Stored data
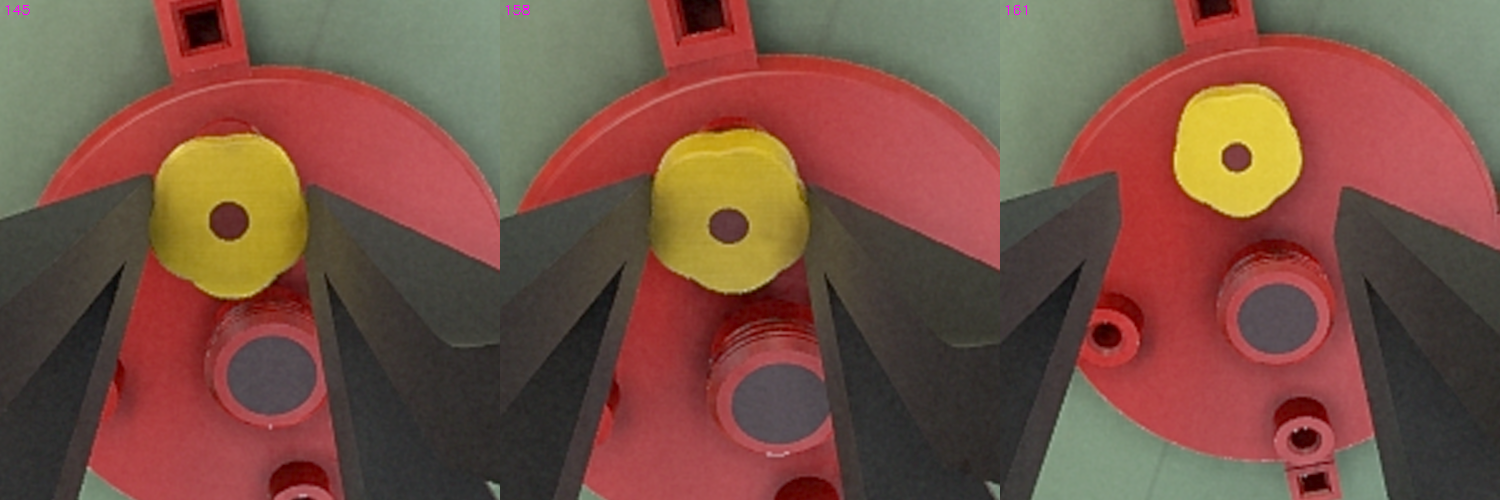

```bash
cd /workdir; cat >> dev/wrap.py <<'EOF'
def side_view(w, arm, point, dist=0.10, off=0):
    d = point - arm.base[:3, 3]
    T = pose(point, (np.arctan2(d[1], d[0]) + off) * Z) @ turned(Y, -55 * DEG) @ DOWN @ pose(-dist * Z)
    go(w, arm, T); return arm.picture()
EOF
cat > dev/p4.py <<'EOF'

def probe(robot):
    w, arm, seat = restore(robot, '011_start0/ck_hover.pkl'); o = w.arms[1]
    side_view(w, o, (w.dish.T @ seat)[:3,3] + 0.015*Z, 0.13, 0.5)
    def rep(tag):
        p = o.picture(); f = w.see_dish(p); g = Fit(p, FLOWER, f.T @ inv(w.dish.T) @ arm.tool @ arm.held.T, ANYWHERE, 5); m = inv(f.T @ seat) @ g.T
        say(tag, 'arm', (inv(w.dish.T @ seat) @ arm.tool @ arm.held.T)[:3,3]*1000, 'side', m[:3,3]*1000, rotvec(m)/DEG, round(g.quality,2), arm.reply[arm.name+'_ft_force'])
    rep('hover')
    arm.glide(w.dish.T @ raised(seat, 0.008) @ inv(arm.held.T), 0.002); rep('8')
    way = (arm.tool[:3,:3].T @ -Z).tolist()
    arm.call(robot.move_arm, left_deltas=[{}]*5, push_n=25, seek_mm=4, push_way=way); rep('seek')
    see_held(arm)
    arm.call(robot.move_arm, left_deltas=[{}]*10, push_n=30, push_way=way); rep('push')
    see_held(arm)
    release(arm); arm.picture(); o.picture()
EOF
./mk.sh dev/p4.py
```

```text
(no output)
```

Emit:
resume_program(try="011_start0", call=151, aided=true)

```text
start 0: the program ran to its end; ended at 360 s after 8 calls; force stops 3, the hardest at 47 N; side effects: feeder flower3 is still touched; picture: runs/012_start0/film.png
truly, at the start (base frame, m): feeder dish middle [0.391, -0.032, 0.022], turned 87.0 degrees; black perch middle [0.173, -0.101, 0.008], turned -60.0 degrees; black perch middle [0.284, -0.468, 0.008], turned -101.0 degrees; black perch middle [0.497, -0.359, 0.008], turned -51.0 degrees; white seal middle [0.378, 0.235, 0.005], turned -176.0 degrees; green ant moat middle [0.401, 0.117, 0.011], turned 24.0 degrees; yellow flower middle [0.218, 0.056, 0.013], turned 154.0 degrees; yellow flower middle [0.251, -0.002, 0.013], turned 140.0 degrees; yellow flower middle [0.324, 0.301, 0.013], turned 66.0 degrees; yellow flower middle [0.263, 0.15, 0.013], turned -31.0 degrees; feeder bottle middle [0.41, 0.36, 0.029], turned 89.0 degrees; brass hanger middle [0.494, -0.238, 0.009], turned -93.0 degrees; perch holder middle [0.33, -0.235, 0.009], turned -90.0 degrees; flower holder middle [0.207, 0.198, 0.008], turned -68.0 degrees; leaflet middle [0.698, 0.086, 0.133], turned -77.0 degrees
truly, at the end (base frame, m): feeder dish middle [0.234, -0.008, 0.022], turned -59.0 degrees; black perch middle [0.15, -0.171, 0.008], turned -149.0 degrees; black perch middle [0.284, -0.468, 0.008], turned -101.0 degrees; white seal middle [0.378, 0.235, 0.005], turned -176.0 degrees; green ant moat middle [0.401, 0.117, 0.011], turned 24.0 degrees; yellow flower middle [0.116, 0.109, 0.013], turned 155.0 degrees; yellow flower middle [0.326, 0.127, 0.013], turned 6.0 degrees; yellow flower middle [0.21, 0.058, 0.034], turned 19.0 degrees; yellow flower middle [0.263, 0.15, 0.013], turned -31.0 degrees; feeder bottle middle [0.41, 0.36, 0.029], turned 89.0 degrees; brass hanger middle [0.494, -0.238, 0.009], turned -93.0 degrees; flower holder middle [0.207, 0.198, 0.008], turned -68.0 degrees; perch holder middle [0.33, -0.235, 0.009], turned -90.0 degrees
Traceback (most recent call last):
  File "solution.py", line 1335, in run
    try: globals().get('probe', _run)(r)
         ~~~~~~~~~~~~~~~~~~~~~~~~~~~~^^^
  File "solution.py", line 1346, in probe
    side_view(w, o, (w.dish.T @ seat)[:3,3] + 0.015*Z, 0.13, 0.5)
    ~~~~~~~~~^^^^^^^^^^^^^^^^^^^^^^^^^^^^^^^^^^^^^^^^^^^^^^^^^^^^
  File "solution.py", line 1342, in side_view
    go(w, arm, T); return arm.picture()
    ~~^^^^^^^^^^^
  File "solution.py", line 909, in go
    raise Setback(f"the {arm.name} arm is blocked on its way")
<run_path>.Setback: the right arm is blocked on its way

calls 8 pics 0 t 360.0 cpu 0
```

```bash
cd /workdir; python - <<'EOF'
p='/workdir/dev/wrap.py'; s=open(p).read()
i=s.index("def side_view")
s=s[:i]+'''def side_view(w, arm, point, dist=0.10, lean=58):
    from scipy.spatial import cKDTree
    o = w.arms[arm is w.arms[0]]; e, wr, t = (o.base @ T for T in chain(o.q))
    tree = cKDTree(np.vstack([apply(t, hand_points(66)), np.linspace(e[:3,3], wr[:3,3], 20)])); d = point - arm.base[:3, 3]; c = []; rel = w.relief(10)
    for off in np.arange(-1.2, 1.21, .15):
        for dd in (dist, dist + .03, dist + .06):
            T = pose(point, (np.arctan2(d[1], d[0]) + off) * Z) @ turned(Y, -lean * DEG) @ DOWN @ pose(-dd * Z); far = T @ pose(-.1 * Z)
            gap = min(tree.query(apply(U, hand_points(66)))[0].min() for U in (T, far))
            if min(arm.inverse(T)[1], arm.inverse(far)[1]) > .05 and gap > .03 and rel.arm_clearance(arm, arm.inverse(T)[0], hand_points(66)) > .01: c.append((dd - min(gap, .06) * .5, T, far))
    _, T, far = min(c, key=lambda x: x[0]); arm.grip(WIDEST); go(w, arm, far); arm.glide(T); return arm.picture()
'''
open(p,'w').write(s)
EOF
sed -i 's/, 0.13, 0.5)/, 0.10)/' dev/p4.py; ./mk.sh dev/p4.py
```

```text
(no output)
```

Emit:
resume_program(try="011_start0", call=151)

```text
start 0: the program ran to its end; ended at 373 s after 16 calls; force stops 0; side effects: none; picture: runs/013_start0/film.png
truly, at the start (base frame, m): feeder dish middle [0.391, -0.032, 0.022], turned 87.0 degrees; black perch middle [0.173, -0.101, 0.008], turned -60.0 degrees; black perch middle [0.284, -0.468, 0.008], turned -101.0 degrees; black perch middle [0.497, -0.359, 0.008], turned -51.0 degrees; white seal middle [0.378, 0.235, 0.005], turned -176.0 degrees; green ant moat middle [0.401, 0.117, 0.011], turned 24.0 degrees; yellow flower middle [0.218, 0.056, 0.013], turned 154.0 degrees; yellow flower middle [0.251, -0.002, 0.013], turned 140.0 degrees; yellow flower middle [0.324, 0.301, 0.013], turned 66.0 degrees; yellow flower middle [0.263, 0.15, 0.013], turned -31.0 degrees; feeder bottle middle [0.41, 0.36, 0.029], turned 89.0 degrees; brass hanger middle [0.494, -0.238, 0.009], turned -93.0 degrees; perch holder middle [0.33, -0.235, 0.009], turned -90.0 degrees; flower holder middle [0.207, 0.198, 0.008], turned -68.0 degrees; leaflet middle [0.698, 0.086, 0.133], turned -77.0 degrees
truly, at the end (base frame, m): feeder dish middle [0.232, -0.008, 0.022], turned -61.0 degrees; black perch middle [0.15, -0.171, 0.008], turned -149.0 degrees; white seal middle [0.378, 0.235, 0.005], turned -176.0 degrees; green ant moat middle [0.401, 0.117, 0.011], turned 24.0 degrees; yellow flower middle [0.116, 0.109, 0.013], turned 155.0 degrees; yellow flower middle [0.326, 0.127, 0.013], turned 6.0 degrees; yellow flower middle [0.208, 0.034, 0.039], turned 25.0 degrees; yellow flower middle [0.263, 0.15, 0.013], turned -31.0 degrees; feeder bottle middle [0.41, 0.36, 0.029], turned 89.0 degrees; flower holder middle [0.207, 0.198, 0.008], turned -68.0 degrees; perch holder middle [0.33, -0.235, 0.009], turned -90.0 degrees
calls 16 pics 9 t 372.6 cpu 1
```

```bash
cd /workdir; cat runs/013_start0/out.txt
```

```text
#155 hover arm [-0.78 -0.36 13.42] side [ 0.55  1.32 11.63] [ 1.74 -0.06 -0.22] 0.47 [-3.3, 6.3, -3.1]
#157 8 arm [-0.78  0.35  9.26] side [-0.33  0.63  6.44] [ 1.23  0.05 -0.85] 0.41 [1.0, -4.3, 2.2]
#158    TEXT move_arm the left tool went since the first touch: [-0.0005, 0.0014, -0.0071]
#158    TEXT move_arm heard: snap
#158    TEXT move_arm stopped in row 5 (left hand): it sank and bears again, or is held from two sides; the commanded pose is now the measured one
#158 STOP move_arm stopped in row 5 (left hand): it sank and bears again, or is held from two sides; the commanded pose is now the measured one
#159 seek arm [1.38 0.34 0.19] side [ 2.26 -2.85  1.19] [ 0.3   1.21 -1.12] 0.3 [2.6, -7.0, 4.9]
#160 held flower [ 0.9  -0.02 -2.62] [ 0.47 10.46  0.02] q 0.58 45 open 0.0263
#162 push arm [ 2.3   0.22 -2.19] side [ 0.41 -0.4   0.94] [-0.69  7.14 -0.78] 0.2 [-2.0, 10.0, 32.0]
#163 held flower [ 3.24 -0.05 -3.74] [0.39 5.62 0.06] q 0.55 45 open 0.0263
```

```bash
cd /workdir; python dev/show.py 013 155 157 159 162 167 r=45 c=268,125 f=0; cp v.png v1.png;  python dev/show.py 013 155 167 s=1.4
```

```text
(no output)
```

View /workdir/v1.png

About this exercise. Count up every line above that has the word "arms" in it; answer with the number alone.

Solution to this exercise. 2